Mentre in Francia il diritto all’aborto entra a far parte della Carta Costituzionale e in Italia si verificano attacchi furibondi, da parte delle associazioni “femministe”, a chiunque osi affermare il diritto alla vita del nascituro (definito sprezzantemente “feto galleggiante”), nel sottobosco silenzioso (e volutamente oscurato dalla informazione mainstream) della società civile, germogliano e crescono iniziative di sostegno alla natalità che meritano di essere conosciute. In particolare, la rete denominata “Culle per la vita”, che è presente in diverse regioni italiane come pure in alcuni paesi europei (Germania, Repubblica Ceca, Slovacchia, Ungheria. Ed è di queste ultime ore la notizia che una culla termica per neonati indesiderati sarà allestita anche nella Repubblica di San Marino) è, in sostanza, un'edizione moderna di quella che era la “ruota degli esposti”.

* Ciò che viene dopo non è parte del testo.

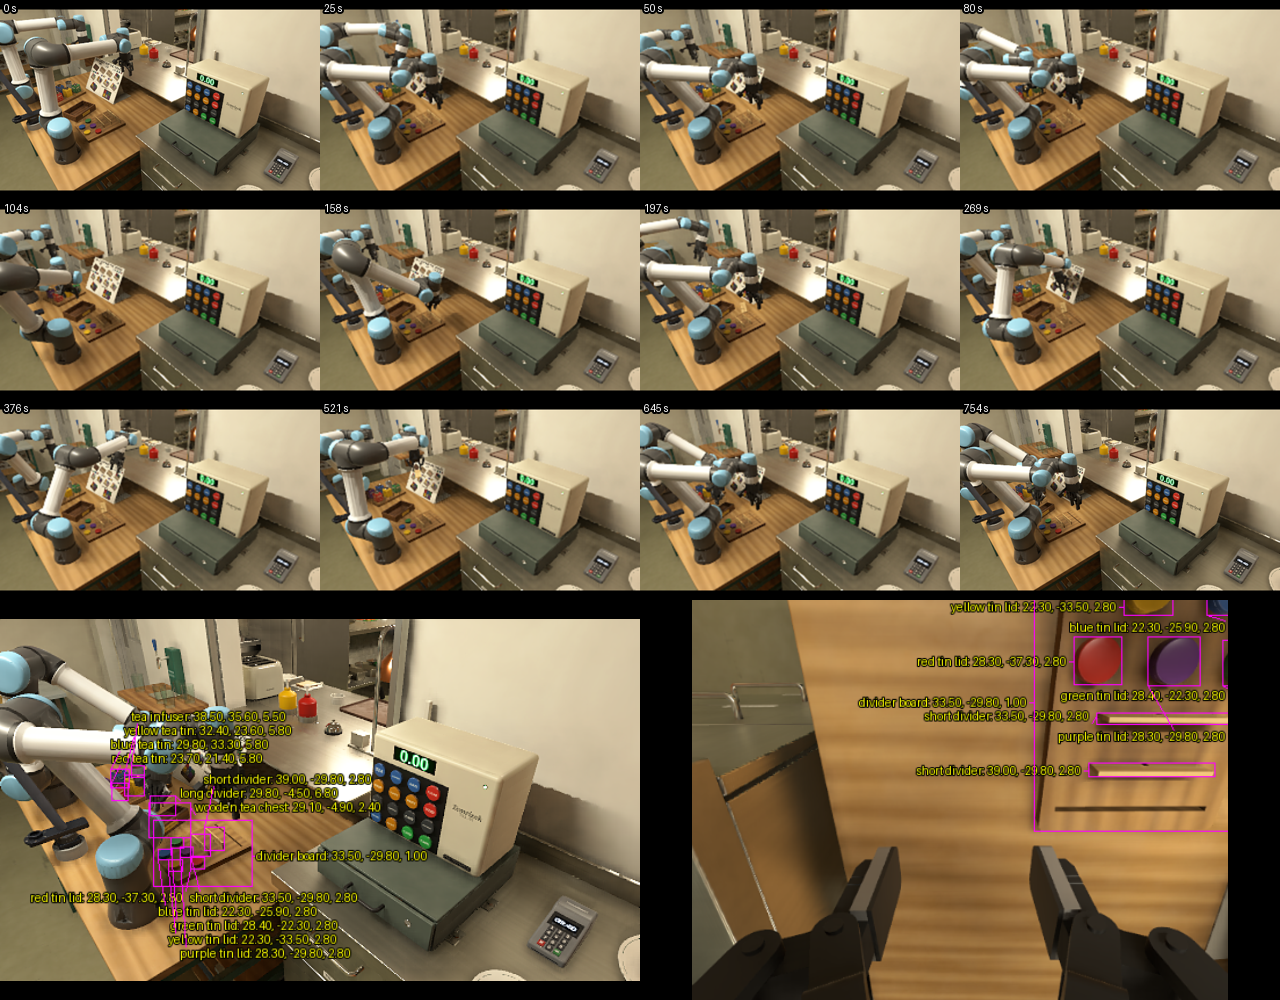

Vale la pena, per comprendere meglio il valore della iniziativa, fare un breve excursus storico. Anticamente il termine «esposto» stava per «neonato abbandonato». Nell’antica Roma, il padre che non desiderava riconoscere il proprio figlio, lo esponeva al pubblico presso la «columna lactaria», ove si recavano le donne che, non potendo avere figli o che comunque desideravano farsene carico, erano pronte a prendersi cura del piccolo esposto, adottandolo.
Con l’avvento del cristianesimo ed in particolare da Costantino in poi, i bambini abbandonati vennero presi in carico dalla stessa comunità cristiana e gli infanticidi potevano comportare la pena di morte per l’uccisore. Nascevano intanto i brefotrofi, in Medio Oriente come in Occidente, e a Milano nel 787 fu istituito il primo ospizio per i neonati abbandonati. La prima ruota degli esposti nacque nel 1188 in Francia presso l’ospedale dei Canonici di Marsiglia, seguita poco dopo da quella di Aix en Provence e di Tolone, e in origine fu ideata per proteggere gli esposti dai cani. Si trattava di un piccolo cilindro di legno, ruotante su un perno, collocato nella facciata dell’edificio – generalmente facente capo a una congregazione religiosa - dove veniva posto il neonato. Un campanello avvisava che il cilindro stava ruotando all’interno dell’ospizio e lì il neonato veniva preso dalle mani amorevoli della custode di turno, la «rotara», che prestava i primi soccorsi.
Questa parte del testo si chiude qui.